As it happened I had generally decent scores, but high Strength and Con, so a fighter was the obvious way to go. Also, to be fair, I wanted something straightforward for my first game in the system. Having picked a fighter, all there was to do was pick a couple of weapon specialisations and go shopping. No skill points to carefully apportion, with an eye on feat choices a few levels later. No feats to choose. Admittedly I actually rather like feats, but that's not the point: they do add another, really quite large, layer of complexity. Also, in fairness, we aren't using weapon proficiencies (only specialisations) nor non-weapon proficiencies, which does save some time. And we're aiming for a human-based campaign. We did roll up backgrounds to help with character inspiration, though. But yes, I was impressed than in about an hour and a half, we managed to test the VOIP software, introduce ourselves as necessary, establish some background, create characters, shop, start working out party backstory and do a fair bit of nattering.
So far, my time breakdown looks pretty much like this (in order of time spent, not in chronological order, in case you're really confused by my apparently bizarre approach to chargen):
- Fill in character sheet: ~30 mins
- of which ransacking rulebook: ~ 24 mins
- of which entering information: ~5 mins
- of which arithmetic: ~ 1 min
- Choose name: ~10 mins
- Invent character: ~5 mins
- Pick class and character abilities: ~2 mins
- Roll attributes: ~1 min
- Pick class: ~30 secs
- Pick race: ~1 sec
whereas a typical Pathfinder breakdown might look more like:
- Pick class and character abilities: ~30 mins
- of which reading feat descriptions, synergies and prerequisites: ~25 mins
- Choose name: ~10 mins
- Pick class: ~2 mins
- Fill in character sheet: ~5 min
- of which entering information: ~3 mins
- of which ransacking rulebook: ~ 1 min
- of which arithmetic: ~ 1 min
- Invent character: ~5 mins
- Pick race: ~1 min
- Roll attributes: ~1 min
So on the whole, I've got some reservations about the actual product.
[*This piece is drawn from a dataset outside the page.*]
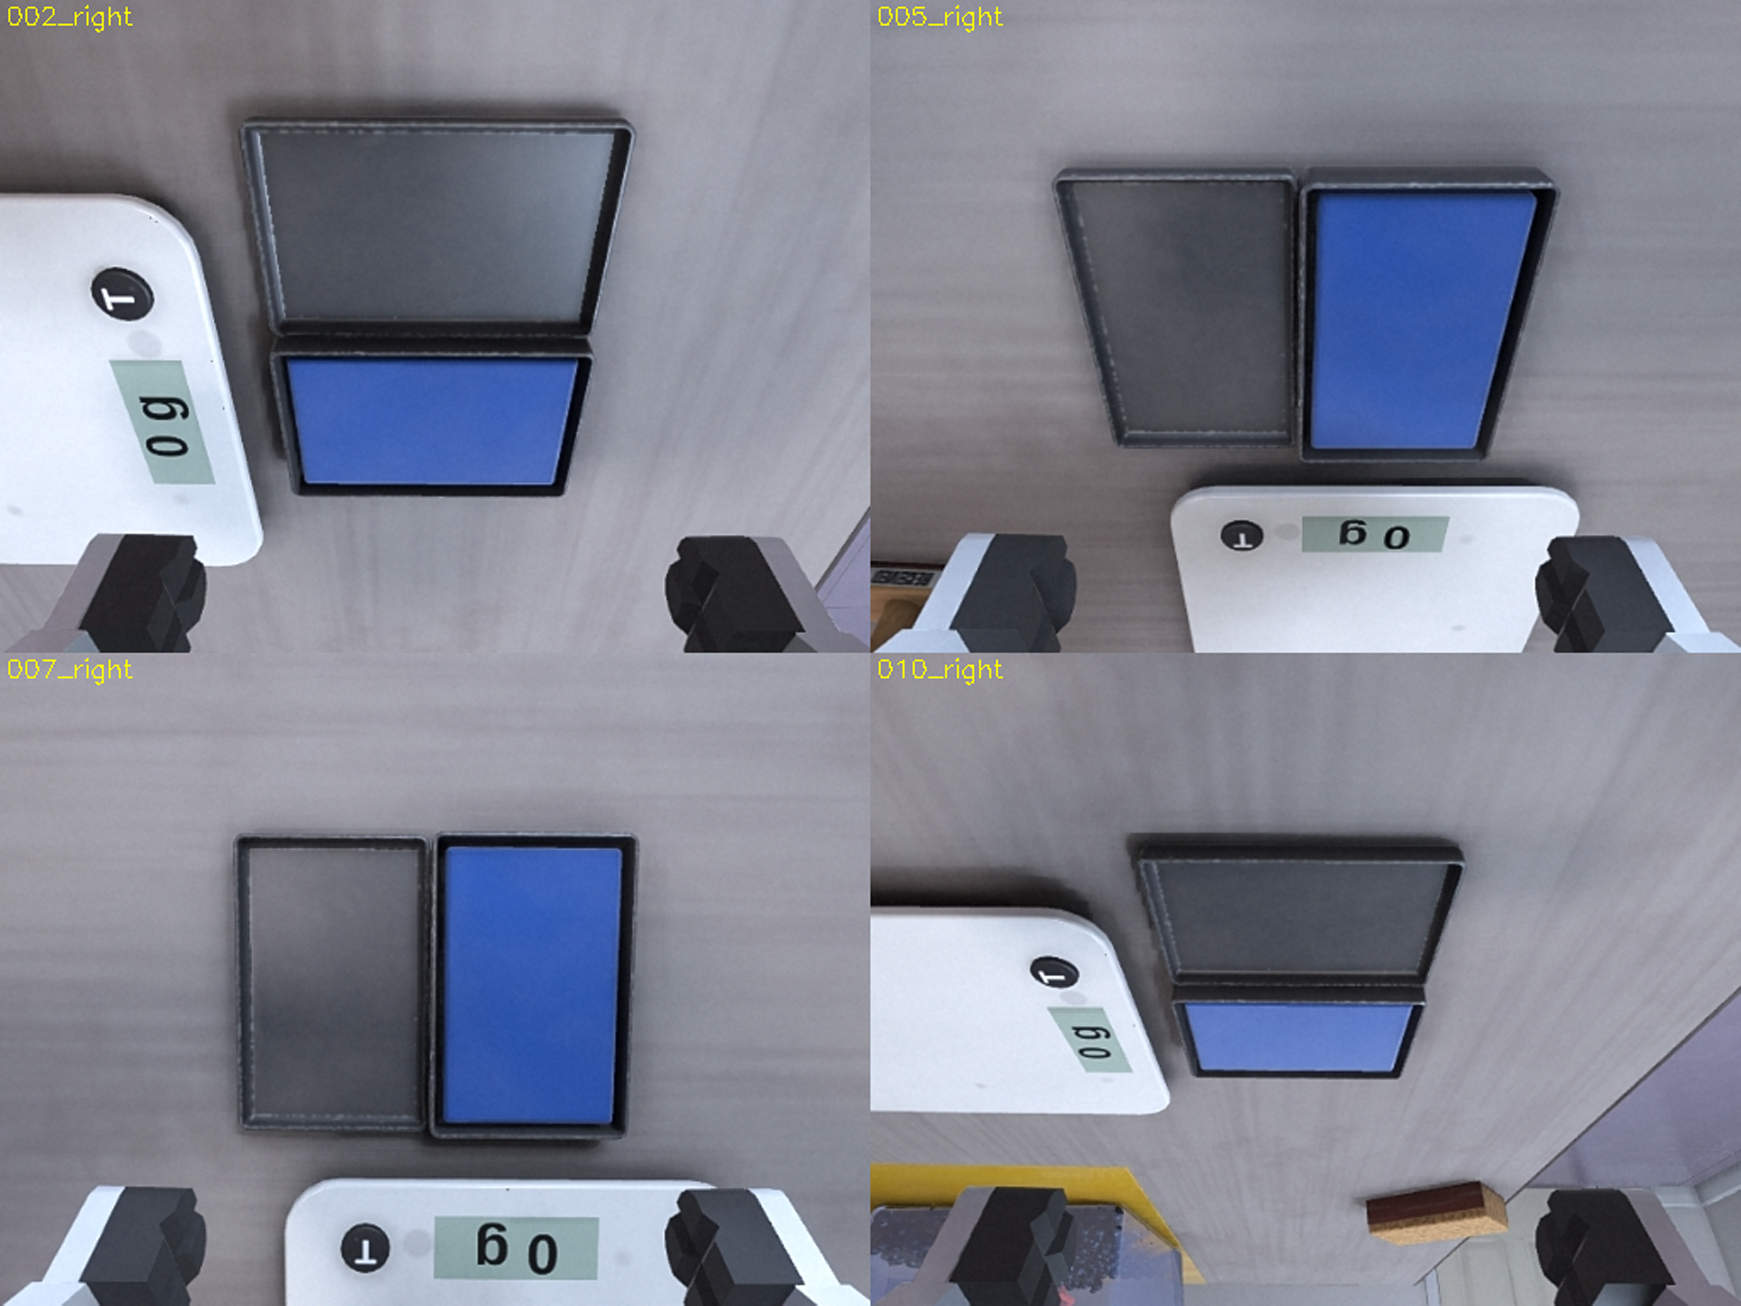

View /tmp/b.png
That doesn't really affect my anticipation for the game: as I said, I've got an experienced DM, everyone else has solid prior experience with the game, and I don't really expect to run into any problems. So I'm pretty excited.
And obviously, this is an early RPG, and it's not entirely fair to compare it to more recent developments and try to draw some kind of direct equivalence between them. Later editions of D&D, and pretty much everything else, have... well, at least had the opportunity to learn from AD&D 2nd edition, both in terms of actual rules, system coherence, and also fluffier issues of layout and organisation.
So yes, a not particularly deep non-review of a twenty-year-old RPG system. Woot. I can't imagine why this blog hasn't acquired a fanatical cult following yet.